After almost eight years of George W. Bush's secret government, "of the people, by the people, and for the people" has become a joke.
Not a joke like lipstick on a pig. A joke like pathetic.
Because government secrecy is one of a cornucopia of serious issues our presidential candidates are busy not discussing.
Consider the following:
In its "Secrecy Report Card 2008," the advocacy group Open The Government concludes that the Bush Administration has "exercised unprecedented levels not only of restriction of access to information about federal government's policies and decisions, but also of suppression of discussion of those policies and their underpinnings and sources."
Today, the report finds, the Bush Administration "continues to refuse to be held accountable to the public through the oversight responsibilities of Congress."
It concludes, "We have been made less secure as a result and the open society on which we pride ourselves has been undermined and will take hard work to repair."
Here are some of the report's principal findings:
Classification activity remains significantly higher than before 2001. In 2006, the number of original classification decisions increased to 233,639, after dropping for the two previous years.
The government spent $195 maintaining the secrets already on the books for every one dollar it spent declassifying documents in 2007, a five per cent increase in one year. At the same time, fewer pages were declassified than in 2006. The nation's 16 intelligence agencies, which account for a large segment of the declassification numbers, are excluded from the total reported figures.

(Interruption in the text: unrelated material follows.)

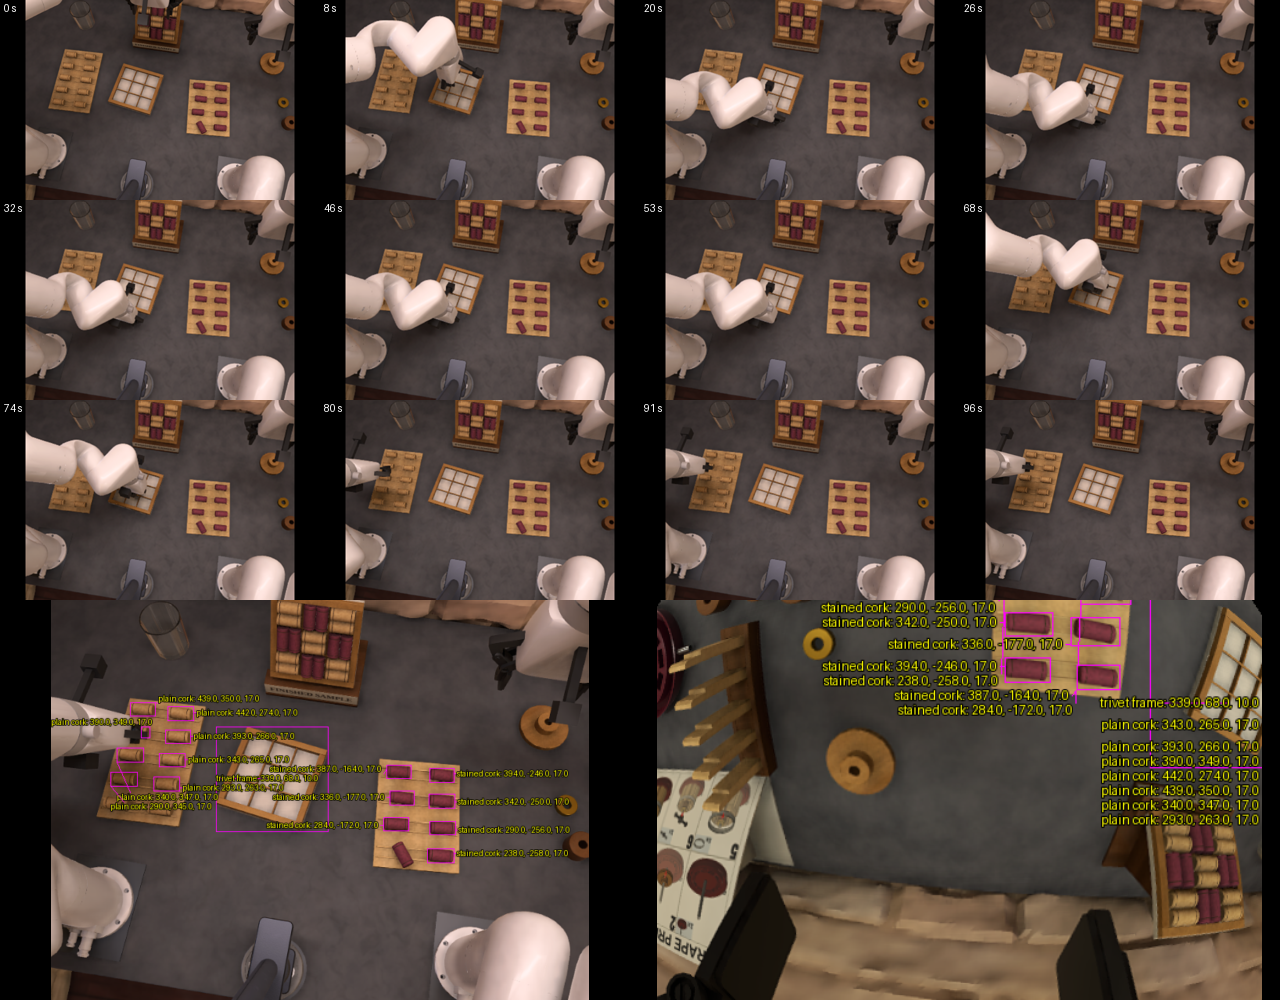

Classified, or "black" programs accounted for about $31.9 billion, or 18 per cent of the fiscal year (FY) 2008 Department of Defense (DOD) acquisition funding requested in 2007. Classified acquisition funding has more than doubled in real terms since FY 1995.
Almost 22 million requests were received under the Freedom of Information Act (FOIA) in 2007, an increase of almost 2% over last year. The 25 departments and agencies that handle the bulk of the third-party information requests, however, received 63,000 fewer requests than 2006 -- but processed only 2,100 more.
In 2007, the total cost of FOIA implementation across the government increased 16%. But a 2008 study revealed that, in 2007, FOIA spending at 25 key agencies fell by $7 million to $233.8 million and the agencies put 209 fewer people to work processing FOIA requests.
In 2007, the federal government closed the lid on 128 patents. Overall, that brings the total number of inventions kept under "secrecy orders" to 5,002.
While the secretive Foreign Intelligence Surveillance Court (FISC) does not reveal much about its activities, the Department of Justice reported that, in 2007, the FISC approved 2,371 orders -- rejecting only three and approving two left over from the previous year. Since 2000, federal surveillance activity under the jurisdiction of FISC has risen for the 9th year in a row -- more than doubling during the Bush Administration.
FISC was established under the Foreign Intelligence Surveillance Act (FISA) in 1978 after revelations of the widespread wiretapping by the administration of Richard M. Nixon to spy on political and activist groups. Recently, efforts to reform the act have been triggered by the Bush Administration's admission that it had conducted secret surveillance programs in the U.S. without warrants from the FISA court.
During FY 2007, suits brought by whistleblowers accounted for $1.45 billion of the $2 billion the United States obtained in settlements and judgments concerning fraud on the United States. However, the Department of Justice (DOJ) faces an ever-growing backlog of over 900 cases.